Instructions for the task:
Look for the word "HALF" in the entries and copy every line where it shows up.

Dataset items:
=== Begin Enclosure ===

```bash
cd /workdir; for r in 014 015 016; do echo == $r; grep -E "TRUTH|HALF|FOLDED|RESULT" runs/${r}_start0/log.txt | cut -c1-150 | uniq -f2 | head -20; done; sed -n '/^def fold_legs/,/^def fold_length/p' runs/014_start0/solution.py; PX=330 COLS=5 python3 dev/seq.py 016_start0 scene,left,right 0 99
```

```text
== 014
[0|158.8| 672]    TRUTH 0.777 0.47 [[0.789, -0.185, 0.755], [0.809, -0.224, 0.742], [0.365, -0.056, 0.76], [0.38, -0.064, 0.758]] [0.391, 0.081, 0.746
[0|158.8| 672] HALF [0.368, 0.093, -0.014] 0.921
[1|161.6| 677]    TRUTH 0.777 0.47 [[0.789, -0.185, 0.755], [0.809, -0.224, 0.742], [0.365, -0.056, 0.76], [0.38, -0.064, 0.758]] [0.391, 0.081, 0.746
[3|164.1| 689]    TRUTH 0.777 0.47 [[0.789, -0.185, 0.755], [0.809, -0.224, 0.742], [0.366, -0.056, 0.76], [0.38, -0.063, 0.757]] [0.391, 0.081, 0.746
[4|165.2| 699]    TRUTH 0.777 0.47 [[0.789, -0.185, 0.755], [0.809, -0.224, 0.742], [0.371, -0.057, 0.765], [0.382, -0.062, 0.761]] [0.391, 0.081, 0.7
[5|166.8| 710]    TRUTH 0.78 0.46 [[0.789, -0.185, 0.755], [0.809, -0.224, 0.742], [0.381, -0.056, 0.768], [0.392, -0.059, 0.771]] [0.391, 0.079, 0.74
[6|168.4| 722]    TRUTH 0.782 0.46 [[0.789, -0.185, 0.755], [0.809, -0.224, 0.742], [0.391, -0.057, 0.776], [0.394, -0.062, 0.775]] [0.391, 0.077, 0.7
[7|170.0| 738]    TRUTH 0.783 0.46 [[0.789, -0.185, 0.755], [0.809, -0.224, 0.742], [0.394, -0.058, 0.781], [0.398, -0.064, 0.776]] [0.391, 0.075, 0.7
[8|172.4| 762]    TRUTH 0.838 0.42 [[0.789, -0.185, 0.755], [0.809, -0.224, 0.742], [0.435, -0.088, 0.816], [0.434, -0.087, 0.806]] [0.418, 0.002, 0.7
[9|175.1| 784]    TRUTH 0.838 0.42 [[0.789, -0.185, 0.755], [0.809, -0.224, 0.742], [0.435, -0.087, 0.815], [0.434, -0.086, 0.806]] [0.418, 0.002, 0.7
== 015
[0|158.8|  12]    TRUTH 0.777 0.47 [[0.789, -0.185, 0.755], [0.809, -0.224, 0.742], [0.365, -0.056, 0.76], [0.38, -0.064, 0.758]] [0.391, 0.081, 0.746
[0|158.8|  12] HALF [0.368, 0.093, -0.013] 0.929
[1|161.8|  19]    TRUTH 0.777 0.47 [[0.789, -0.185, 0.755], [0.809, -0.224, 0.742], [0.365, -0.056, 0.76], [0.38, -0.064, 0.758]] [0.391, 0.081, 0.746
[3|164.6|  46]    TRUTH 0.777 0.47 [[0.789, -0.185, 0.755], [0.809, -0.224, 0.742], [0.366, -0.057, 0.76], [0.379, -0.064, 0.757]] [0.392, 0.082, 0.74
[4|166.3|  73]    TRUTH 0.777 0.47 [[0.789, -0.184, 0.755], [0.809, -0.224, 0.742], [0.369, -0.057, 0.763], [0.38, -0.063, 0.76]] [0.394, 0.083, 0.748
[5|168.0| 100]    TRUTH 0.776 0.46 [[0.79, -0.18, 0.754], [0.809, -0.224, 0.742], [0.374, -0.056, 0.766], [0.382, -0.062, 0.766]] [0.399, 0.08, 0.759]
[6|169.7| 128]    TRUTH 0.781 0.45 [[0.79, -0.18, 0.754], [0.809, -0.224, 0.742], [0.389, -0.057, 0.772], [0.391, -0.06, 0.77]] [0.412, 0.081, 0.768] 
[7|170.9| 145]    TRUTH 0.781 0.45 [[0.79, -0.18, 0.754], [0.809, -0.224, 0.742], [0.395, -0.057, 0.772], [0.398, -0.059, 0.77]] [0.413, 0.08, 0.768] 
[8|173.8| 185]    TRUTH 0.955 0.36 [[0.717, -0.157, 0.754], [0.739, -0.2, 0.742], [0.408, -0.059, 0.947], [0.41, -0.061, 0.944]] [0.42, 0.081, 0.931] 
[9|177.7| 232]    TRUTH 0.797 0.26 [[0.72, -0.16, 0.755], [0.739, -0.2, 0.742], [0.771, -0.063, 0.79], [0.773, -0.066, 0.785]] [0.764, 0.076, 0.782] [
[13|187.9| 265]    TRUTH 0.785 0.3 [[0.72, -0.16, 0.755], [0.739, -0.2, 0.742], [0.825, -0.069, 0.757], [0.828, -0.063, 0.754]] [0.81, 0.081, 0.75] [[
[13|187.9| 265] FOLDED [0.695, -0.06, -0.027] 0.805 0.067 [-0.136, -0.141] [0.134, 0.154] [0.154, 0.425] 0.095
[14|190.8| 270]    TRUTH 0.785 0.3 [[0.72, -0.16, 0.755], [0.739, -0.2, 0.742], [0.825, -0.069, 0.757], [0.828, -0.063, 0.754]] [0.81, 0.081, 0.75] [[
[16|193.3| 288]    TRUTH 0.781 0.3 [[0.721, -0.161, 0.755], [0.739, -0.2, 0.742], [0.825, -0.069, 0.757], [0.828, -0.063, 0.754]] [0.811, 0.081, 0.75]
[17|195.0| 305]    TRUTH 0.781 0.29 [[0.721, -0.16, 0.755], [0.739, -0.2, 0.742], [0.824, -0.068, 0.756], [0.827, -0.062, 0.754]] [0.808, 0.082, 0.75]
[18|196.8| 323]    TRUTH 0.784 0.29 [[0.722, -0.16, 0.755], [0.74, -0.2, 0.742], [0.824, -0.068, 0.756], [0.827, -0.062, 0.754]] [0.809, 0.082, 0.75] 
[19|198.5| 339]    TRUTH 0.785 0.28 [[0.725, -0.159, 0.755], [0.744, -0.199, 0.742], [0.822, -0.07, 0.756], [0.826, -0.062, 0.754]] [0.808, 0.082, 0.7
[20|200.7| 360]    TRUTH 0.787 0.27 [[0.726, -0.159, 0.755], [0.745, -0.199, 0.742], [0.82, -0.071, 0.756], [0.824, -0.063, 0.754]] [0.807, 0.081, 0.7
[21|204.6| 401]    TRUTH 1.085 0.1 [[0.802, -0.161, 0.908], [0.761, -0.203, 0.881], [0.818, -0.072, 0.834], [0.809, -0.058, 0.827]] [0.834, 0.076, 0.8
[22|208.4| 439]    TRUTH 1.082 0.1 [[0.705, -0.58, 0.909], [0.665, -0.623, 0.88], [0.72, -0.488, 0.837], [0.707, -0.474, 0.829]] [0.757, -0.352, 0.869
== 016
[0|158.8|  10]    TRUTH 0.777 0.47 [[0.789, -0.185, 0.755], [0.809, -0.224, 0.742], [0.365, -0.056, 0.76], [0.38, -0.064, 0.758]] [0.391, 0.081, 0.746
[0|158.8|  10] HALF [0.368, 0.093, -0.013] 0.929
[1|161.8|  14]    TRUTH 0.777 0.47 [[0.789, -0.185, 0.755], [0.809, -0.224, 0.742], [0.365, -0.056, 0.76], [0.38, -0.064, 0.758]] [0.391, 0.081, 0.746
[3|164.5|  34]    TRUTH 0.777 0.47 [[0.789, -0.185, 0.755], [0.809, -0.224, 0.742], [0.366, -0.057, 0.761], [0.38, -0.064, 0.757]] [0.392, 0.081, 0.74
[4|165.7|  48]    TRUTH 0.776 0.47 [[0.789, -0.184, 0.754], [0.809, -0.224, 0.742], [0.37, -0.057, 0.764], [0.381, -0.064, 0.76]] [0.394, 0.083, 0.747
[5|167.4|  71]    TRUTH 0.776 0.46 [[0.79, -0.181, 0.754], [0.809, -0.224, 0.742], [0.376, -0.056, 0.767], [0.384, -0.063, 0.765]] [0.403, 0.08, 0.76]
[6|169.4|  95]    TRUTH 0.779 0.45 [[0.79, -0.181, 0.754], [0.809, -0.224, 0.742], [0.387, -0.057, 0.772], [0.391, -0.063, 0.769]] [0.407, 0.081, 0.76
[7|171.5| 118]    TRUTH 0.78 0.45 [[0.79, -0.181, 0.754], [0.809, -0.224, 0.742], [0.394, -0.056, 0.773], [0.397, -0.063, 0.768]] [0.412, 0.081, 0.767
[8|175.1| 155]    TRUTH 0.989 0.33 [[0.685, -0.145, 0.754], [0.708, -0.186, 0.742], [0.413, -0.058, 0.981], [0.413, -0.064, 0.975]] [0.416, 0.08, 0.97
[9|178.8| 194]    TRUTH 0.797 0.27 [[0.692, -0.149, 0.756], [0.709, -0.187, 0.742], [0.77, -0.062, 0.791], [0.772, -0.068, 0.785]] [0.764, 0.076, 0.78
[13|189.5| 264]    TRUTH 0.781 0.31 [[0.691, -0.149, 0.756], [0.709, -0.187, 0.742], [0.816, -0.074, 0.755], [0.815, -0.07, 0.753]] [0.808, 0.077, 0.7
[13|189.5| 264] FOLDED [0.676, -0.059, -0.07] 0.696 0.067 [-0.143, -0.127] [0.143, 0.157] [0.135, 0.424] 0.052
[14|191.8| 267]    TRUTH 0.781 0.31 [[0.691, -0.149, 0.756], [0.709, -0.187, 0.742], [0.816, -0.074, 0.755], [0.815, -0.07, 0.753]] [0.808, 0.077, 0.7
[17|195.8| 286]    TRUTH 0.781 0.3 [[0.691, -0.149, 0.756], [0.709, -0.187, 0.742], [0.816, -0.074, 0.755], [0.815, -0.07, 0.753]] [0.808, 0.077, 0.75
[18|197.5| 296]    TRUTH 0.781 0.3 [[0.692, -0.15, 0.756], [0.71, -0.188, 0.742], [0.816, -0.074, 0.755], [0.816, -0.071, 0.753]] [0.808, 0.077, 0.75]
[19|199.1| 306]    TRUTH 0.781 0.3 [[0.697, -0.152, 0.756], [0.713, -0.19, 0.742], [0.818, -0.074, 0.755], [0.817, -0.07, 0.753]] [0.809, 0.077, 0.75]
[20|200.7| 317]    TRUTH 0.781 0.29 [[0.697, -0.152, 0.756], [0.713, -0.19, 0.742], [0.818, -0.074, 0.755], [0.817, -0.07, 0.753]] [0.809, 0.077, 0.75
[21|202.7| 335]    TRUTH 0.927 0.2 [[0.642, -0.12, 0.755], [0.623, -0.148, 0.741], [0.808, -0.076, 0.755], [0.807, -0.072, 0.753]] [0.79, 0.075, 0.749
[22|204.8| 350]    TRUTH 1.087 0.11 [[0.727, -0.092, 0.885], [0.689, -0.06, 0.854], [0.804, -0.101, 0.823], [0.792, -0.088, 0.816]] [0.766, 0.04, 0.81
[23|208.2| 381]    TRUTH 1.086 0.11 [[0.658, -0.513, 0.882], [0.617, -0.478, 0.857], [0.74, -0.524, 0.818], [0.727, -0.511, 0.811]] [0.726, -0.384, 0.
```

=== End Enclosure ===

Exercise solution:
cd /workdir; for r in 014 015 016; do echo == $r; grep -E "TRUTH|HALF|FOLDED|RESULT" runs/${r}_start0/log.txt | cut -c1-150 | uniq -f2 | head -20; done; sed -n '/^def fold_legs/,/^def fold_length/p' runs/014_start0/solution.py; PX=330 COLS=5 python3 dev/seq.py 016_start0 scene,left,right 0 99
[0|158.8| 672] HALF [0.368, 0.093, -0.014] 0.921
[0|158.8|  12] HALF [0.368, 0.093, -0.013] 0.929
[0|158.8|  10] HALF [0.368, 0.093, -0.013] 0.929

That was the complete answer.